In supply-chain forecasting, we have traditionally used point forecasts to predict the mean level of demand per time period. In doing so, we place emphasis on finding forecast methods that minimize bias in the forecasts, because forecast bias ultimately leads to either excessive or inadequate inventory levels. This emphasis on avoiding bias, however, can neglect variability in the forecasts. Konstantinos and Aris explain in this article that the neglect of forecast variability is a mistake, because forecast variance is a factor - along with, and of the same importance as, bias - that determines the Mean Squared Error (MSE) of a forecast method, which is often (and possibly too often) used to set safety stocks. The authors show that, in selecting a forecast method, there is in fact a trade-off between forecast bias and forecast variance.

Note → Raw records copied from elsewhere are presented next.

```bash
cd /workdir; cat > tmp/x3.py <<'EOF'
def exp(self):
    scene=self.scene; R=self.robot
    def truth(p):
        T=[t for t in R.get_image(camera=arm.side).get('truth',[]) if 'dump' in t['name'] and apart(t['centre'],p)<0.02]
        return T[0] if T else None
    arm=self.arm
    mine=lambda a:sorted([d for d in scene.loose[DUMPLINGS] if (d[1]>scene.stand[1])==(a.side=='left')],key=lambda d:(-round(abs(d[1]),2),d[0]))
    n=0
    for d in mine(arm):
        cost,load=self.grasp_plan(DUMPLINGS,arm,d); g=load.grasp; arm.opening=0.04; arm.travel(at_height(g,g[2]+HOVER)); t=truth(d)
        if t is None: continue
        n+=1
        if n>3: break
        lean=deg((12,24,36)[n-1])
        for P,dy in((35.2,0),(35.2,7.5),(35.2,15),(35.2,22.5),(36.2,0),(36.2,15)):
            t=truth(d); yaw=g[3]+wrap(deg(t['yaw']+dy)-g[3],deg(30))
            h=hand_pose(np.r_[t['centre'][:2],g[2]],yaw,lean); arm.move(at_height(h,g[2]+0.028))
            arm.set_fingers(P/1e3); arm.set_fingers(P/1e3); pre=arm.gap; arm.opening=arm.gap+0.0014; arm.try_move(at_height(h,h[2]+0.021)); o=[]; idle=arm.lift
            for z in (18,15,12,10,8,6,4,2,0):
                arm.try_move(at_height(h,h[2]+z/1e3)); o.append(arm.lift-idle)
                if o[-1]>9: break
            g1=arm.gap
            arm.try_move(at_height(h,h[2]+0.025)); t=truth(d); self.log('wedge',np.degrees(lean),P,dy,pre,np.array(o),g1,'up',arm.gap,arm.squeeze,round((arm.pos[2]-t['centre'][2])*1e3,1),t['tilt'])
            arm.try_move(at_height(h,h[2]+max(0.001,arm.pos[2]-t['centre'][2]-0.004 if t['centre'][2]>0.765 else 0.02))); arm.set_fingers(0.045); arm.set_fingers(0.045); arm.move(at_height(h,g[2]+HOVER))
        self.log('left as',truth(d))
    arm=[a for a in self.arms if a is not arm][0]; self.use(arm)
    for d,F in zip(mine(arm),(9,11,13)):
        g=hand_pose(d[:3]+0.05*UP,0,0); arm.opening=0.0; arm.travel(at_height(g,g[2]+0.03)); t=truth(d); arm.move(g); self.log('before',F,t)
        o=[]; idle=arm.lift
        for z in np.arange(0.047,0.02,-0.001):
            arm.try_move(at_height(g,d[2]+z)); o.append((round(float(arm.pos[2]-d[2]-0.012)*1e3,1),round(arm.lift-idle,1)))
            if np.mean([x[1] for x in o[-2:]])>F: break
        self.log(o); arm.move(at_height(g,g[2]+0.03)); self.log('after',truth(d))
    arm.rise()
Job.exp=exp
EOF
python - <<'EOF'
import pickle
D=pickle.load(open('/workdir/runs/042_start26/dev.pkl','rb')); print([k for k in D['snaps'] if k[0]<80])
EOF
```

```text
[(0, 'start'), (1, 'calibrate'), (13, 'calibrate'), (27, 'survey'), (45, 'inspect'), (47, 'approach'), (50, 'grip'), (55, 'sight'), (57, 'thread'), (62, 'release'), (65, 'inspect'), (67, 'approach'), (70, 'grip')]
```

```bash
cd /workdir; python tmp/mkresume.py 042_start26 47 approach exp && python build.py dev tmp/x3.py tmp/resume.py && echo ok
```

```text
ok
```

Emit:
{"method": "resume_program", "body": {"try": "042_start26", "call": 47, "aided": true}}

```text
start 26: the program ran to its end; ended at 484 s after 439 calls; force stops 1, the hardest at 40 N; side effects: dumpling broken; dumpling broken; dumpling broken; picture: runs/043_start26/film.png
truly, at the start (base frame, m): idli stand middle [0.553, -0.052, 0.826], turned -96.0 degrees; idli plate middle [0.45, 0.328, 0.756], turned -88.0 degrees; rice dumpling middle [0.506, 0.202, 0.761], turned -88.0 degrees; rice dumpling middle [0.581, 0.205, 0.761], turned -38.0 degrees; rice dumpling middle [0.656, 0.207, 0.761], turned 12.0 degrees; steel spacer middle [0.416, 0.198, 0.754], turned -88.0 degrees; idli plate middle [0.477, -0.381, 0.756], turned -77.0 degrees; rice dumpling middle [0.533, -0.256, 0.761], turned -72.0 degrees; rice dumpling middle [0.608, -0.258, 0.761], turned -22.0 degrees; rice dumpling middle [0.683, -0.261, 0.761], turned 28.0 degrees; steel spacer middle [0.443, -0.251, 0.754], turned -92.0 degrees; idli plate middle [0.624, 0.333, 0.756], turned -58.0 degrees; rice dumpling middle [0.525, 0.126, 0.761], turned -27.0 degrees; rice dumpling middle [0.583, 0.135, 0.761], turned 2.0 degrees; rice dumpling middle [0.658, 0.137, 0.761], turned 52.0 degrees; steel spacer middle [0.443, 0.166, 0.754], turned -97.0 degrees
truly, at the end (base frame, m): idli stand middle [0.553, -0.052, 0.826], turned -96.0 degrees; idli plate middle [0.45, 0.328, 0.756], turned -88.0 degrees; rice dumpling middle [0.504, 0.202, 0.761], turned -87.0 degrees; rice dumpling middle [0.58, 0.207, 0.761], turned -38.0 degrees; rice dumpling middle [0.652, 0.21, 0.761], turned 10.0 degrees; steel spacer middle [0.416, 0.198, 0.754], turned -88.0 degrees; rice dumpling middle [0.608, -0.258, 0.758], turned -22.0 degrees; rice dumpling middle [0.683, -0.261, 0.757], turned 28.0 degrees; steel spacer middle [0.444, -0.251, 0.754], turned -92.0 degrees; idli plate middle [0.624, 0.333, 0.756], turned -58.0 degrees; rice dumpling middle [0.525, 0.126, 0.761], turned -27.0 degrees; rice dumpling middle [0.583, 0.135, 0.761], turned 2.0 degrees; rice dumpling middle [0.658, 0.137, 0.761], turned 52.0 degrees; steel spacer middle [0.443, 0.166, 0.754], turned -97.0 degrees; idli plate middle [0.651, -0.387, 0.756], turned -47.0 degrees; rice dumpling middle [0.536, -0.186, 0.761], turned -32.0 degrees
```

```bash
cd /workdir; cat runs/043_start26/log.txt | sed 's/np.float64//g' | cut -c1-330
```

Their provocative takeaway is that simple methods tend to have large bias but low variance, while complexity reduces bias at the expense of increasing variance. Hence, simple forecasting methods, even if their resulting forecasts are biased, might be preferable to complex methods for minimizing forecast error. Most generally, the right amount of complexity should be sought. Copyright International Institute of Forecasters, 2016

Suggested Citation

  • Konstantinos Katsikopoulos & Aris Syntetos, 2016. "Bias-Variance Trade-offs in Demand Forecasting," Foresight: The International Journal of Applied Forecasting, International Institute of Forecasters, issue 40, pages 12-19, Winter.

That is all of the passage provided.